Depuis quelques mois, il flotte comme une petite musique antipatrons en France : ils abuseraient des aides publiques tout en ne payant pas assez d’impôts. Bref, il suffirait de les taxer plus pour résoudre les problèmes budgétaires. Face à ce qu’ils considèrent comme une menace pour la survie même de leur entreprise, de plus en plus de dirigeants élèvent la voix, à l’image de Virginie Calmels. Fondatrice d’une start-up dans l’éducation (Futurae) il y a six ans, elle préside aussi un réseau de 500 PME et ETI en forte croissance, après avoir connu par le passé des postes de direction dans de grands groupes (Canal+, Endemol) mais aussi en politique (au sein des Républicains).

Les critiques contre les entreprises ne datent pas d’hier. Pourquoi élever davantage la voix aujourd’hui ?

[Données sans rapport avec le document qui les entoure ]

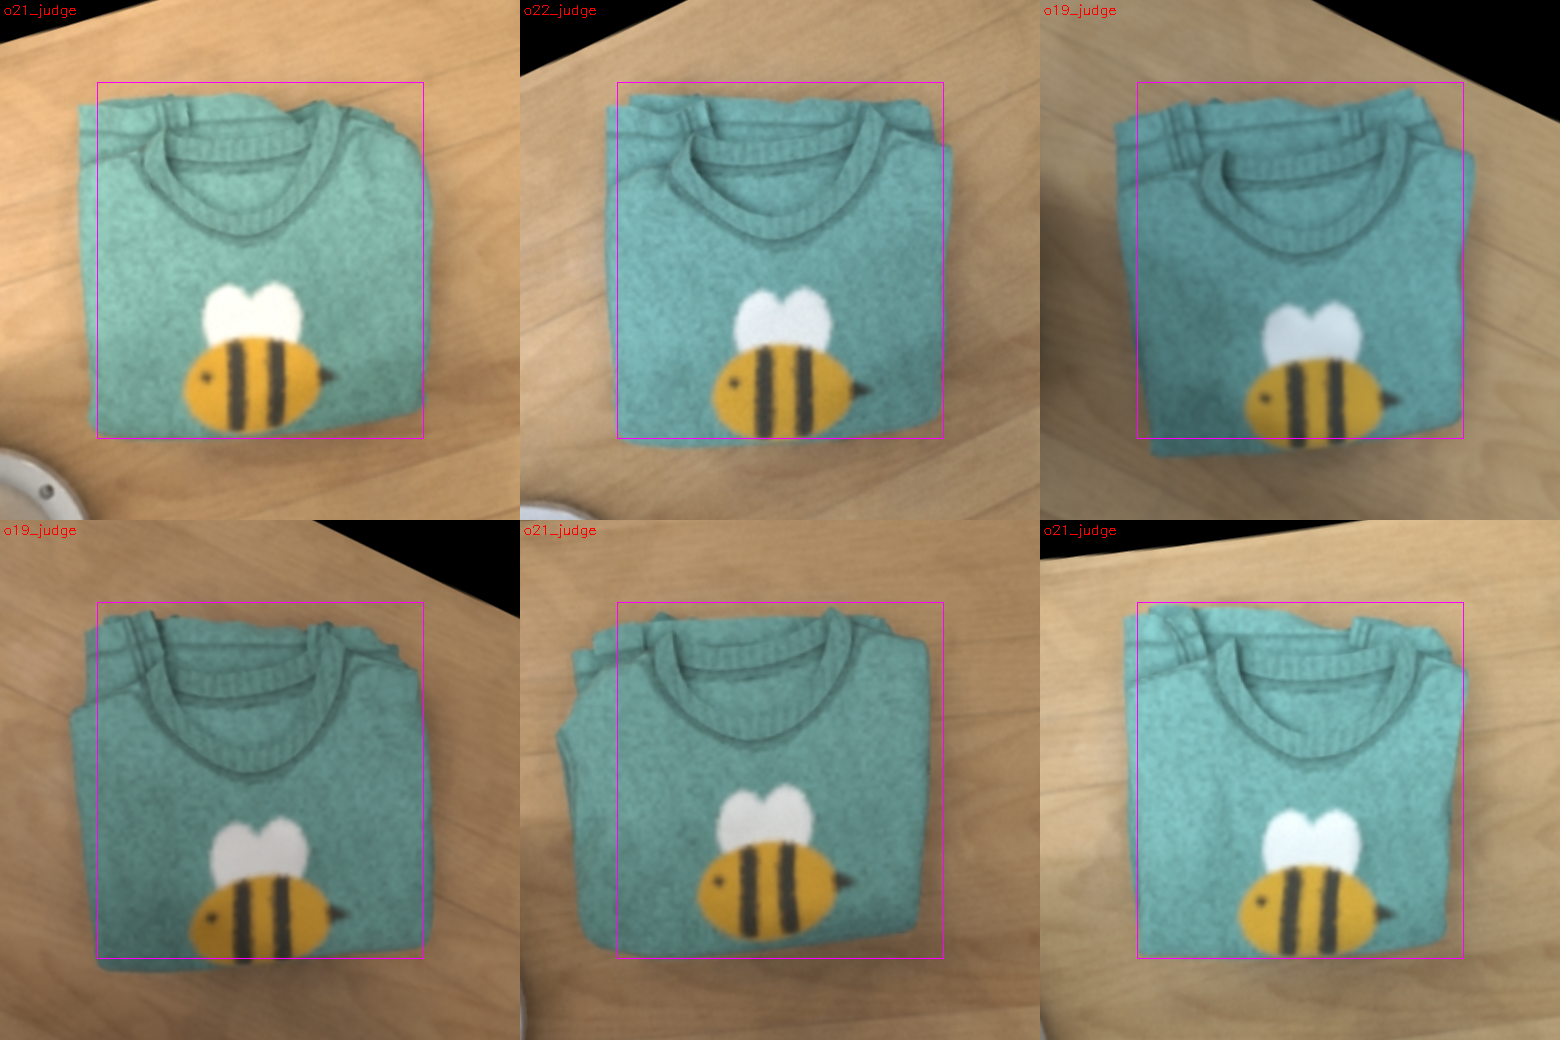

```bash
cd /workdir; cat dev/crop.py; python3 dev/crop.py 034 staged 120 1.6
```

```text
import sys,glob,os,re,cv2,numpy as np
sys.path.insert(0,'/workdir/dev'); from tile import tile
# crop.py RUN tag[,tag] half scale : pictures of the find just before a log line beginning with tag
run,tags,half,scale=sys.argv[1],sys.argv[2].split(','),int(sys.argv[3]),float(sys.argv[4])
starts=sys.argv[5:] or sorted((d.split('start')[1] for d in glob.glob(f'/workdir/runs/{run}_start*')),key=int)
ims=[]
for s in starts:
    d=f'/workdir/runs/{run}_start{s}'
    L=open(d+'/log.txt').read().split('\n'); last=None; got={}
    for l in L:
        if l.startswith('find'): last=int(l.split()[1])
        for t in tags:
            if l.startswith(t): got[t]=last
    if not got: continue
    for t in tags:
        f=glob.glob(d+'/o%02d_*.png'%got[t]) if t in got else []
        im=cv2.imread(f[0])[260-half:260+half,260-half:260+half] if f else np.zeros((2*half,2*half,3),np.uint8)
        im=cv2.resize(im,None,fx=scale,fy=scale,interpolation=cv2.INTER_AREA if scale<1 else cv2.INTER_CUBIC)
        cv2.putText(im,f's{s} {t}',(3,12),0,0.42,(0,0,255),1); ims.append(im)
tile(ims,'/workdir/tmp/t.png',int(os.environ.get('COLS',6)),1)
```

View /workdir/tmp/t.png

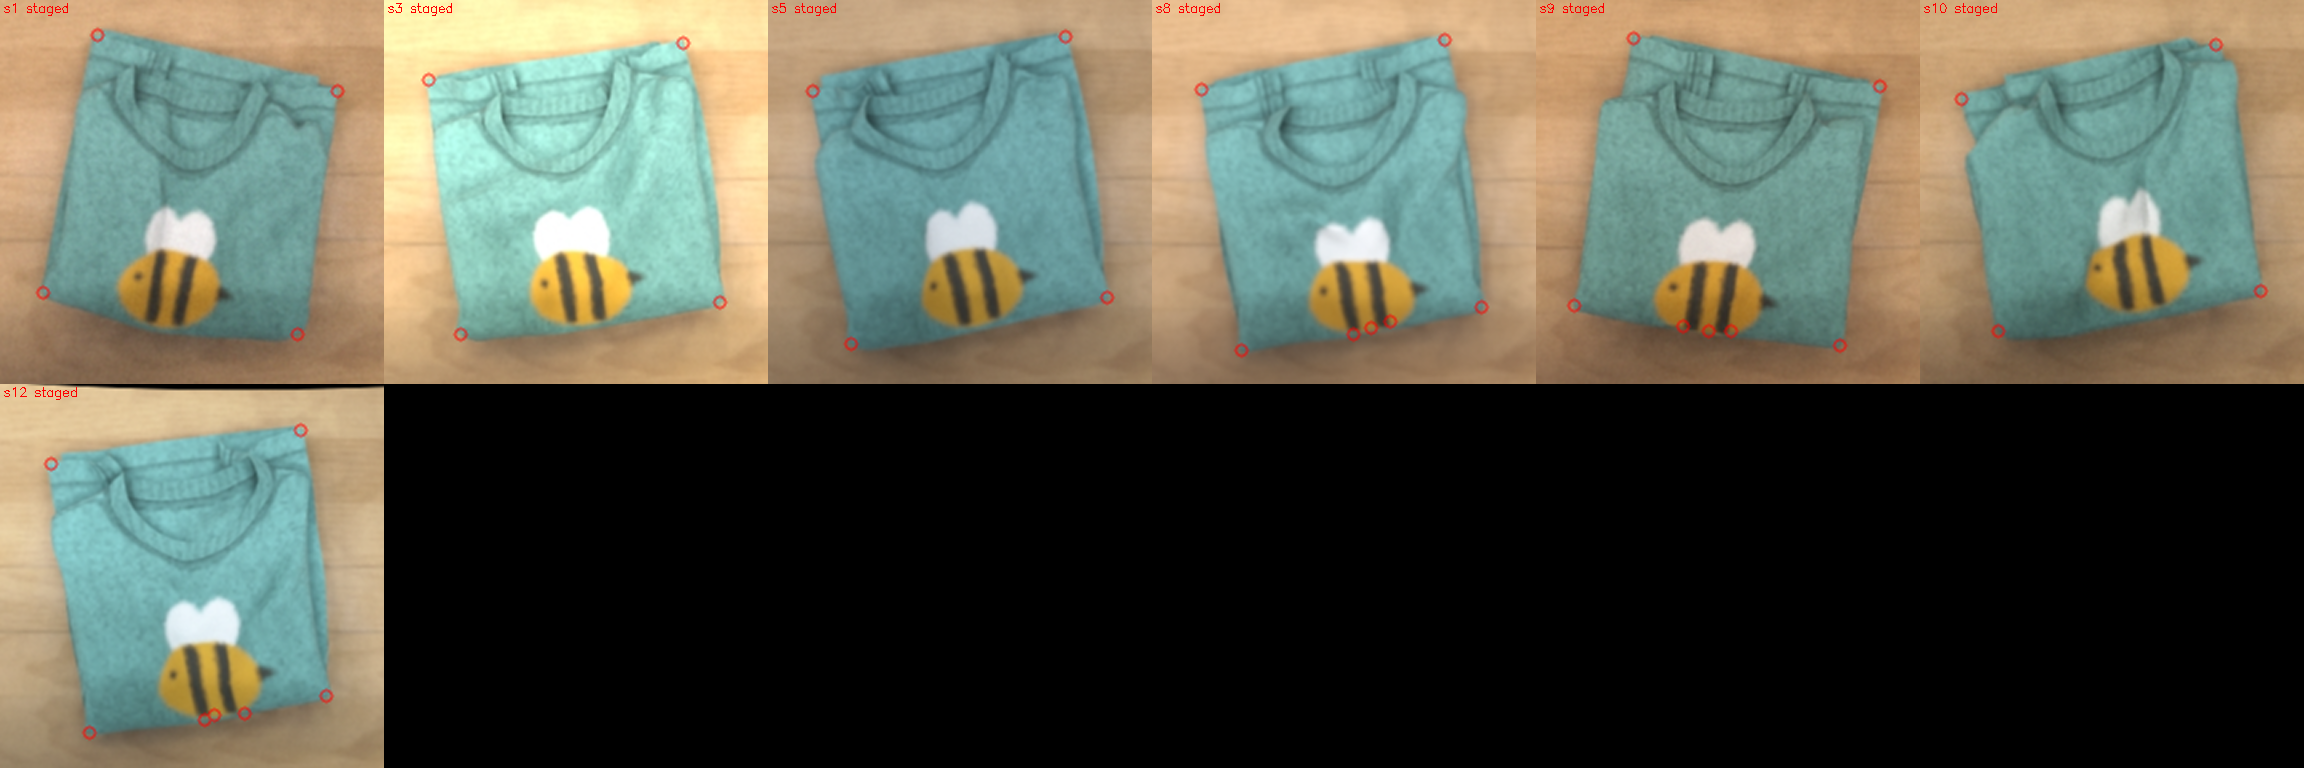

Virginie Calmels : Il est vrai que les chefs d’entreprise sont plutôt adeptes de l’adage «Pour vivre heureux, vivons cachés». Le problème, c’est que ce n’est plus tenable vu la gravité de la situation dans le pays. Face à l’ampleur des déficits et le poids de la dette, la seule solution que les politiques proposent, c’est d’augmenter les impôts des sociétés et de leurs dirigeants, alors que nous vivons déjà dans le pays taxant le plus au sein de l’OCDE. Au lieu de réduire les dépenses et de mieux gérer l’argent des contribuables, on préfère taper sur les patrons. C’est plus facile.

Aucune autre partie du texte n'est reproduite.